Не ответил плотник Севрук на эти слова, только еще один шаг сделал по направлению к проруби. Именно в этот момент с громким скрипом снега под шинами "газика" подъехал доктор Неглович. Остановил машину, вышел из нее и скромно втиснулся в толпу, которая с радостью встретила его приезд. Ведь доктор дал этим доказательство, что он, как и его отец, хорунжий Неглович, не возносится в деревне над другими. Но все же приезд доктора не ушел от внимания Севрука, который, как обычно, решил оказать доктору надлежащее почтение. Отвернулся Севрук от проруби, снял кожаную пилотку и поклонился доктору, а тот поклонился ему с таким же большим уважением, сняв свою шапку из барсука. Потом плотник Севрук снова надел на голову кожаную пилотку и переступил с ноги на ногу. Чем-то бестактным показалось ему уйти с этого света без слова, потому что он участвовал во многих похоронных торжествах, и всегда кто-нибудь какие-нибудь хорошие слова в это время говорил. А поскольку никто не спешил это сделать, плотник Севрук сказал своим низким, рокочущим голосом: – Я топлюсь, потому что начальник Гвязда забрал у меня корову за долги. После этих слов посмотрел плотник Севрук на свою жену, которая в этот момент должна была, по его мнению, громко заплакать. Глянул на сыновей, которые также должны были зарыдать. Но мамуське было слишком любопытно, каким образом ее муж утопится в такой маленькой проруби и в таком мелком месте, и она даже выказывала нетерпение, что муж так долго тянет, говоря очевидные вещи – ведь всем давно было известно, что он будет топиться не почему-либо, а именно из-за долгов. А сыновьям Севрука не до плача было, они хотели домой, потому что ноги у них начали мерзнуть.
Почувствовал, похоже, Севрук нетерпение собственной семьи, а также толпы, собравшейся у озера. Тогда он очень медленно наклонился к проруби и, как это привыкли делать люди перед купанием, сунул в воду свой указательный палец, чтобы узнать, какая там температура. Ни его самого, ни кого-то из присутствующих не удивил этот жест, хоть будущему утопленнику должно быть все равно, в какой воде он утопится: теплой, холодной или ледяной. Потом плотник Севрук слегка присел и, по обычаю сельских парней, которые собираются нырять, зажал двумя пальцами себе нос, чтобы ему в нос вода не затекла. Почему? Об этом тоже никто не подумал, но всем было ясно, что наступила последняя минута, когда они видят живого Севрука, потому что в следующую он оттолкнется пятками ото льда и исчезнет в зеленоватой пучине проруби.

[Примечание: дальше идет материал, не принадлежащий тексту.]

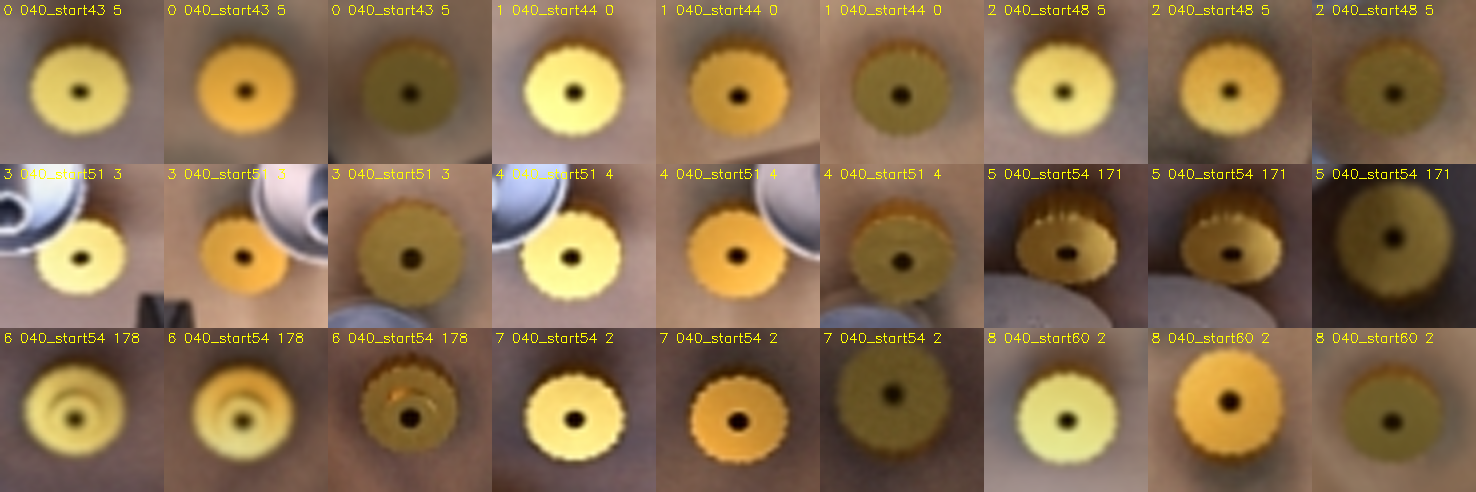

– Ох, – застонала толпа на берегу озера. Севрук выпрямился, отнял пальцы от носа. Не бросится он в пучину, а войдет в озеро постепенно, с достоинством – об этом говорила людям его новая поза. И даже кое-кто пришел к выводу, что и в самом деле так он поступит правильнее и серьезнее. Зачем же при утоплении производить неприятный плеск, разбрызгивать ледяную воду во все стороны (а было очевидным, что огромное тело плотника, если бы он бросился в прорубь, должно было вызвать много брызг), если гораздо лучше уходить со света в тишине и сосредоточенности. Шаг за шагом погружаться в воду, сначала до лодыжек, потом до колен, потом до пояса, до подмышек и наконец исчезнуть в озере вместе с головой, покрытой кожаной пилоткой. Только не жалко ли прекрасной пилотки?
То же самое, видимо, пришло в голову Севруку. Он снял пилотку и подал ее мамуське. Пилотку тотчас же вырвал у матери старший сын плотника, потому что он давно завидовал отцу, имевшему такой прекрасный головной убор. Это не понравилось Севруку, наверное, он тоже был сильно привязан к своей пилотке. Он отобрал ее у сына и снова натянул на голову, и это было признаком того, что он решил умереть в пилотке. Вдруг Севрук зарокотал своим низким голосом:
– Топлюсь, потому что начальник Гвязда забрал у меня коров за долги. Удивили всех слова Севрука не о корове, а о коровах. Не помешалось ли у Севрука в голове от страха перед смертью?
– Он забрал у тебя только одну корову. Вторая еще осталась, – напомнил Шчепан Жарын. – А о могиле не беспокойся, я тебе ее выкопаю даром. Место я уже выбрал. Это будет возле старого Ендрыщака.
– Не согласен, – загремел Севрук. – Ты, Шчепан, ямы копаешь слишком глубокие, и весной вода подземная туда подходит. Возле Ендрыщака я тоже лежать не хочу. – А где ты хотел бы лежать?
– Не знаю, – загремел плотник Севрук. – Не знаю, где я хотел бы лежать. А что ты сделаешь, мамуська, со второй коровой?
– Завтра ее продам, – отвечала она. – Кормовой свеклы осталось немного, сена тоже мало. За свеклу и сено куплю сечки для свиньи.
– Кому продашь корову? – спросил Севрук, и никого не удивил этот вопрос, потому что человек перед смертью имеет право знать, в чьи руки попадет его собственная корова.
– Отто Шульц хотел ее купить. И Кондек спрашивал, не продадим ли мы ее. Задумался плотник Севрук.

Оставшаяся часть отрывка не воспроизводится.